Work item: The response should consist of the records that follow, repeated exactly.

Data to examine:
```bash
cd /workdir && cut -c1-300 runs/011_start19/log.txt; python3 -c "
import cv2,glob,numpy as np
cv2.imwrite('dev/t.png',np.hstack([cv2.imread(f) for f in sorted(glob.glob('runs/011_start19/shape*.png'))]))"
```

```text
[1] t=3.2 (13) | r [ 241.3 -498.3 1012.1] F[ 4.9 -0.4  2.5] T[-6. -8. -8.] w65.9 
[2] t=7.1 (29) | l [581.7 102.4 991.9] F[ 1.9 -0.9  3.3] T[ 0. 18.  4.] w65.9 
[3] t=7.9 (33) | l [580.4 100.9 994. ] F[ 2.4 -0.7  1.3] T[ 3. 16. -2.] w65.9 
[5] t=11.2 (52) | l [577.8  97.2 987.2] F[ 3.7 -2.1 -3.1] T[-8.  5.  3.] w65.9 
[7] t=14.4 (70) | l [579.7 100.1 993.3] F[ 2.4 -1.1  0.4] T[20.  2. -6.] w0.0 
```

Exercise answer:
```bash
cd /workdir && cut -c1-300 runs/011_start19/log.txt; python3 -c "
import cv2,glob,numpy as np
cv2.imwrite('dev/t.png',np.hstack([cv2.imread(f) for f in sorted(glob.glob('runs/011_start19/shape*.png'))]))"
```

```text
[1] t=3.2 (13) | r [ 241.3 -498.3 1012.1] F[ 4.9 -0.4  2.5] T[-6. -8. -8.] w65.9 
[2] t=7.1 (29) | l [581.7 102.4 991.9] F[ 1.9 -0.9  3.3] T[ 0. 18.  4.] w65.9 
[3] t=7.9 (33) | l [580.4 100.9 994. ] F[ 2.4 -0.7  1.3] T[ 3. 16. -2.] w65.9 
[5] t=11.2 (52) | l [577.8  97.2 987.2] F[ 3.7 -2.1 -3.1] T[-8.  5.  3.] w65.9 
[7] t=14.4 (70) | l [579.7 100.1 993.3] F[ 2.4 -1.1  0.4] T[20.  2. -6.] w0.0 
```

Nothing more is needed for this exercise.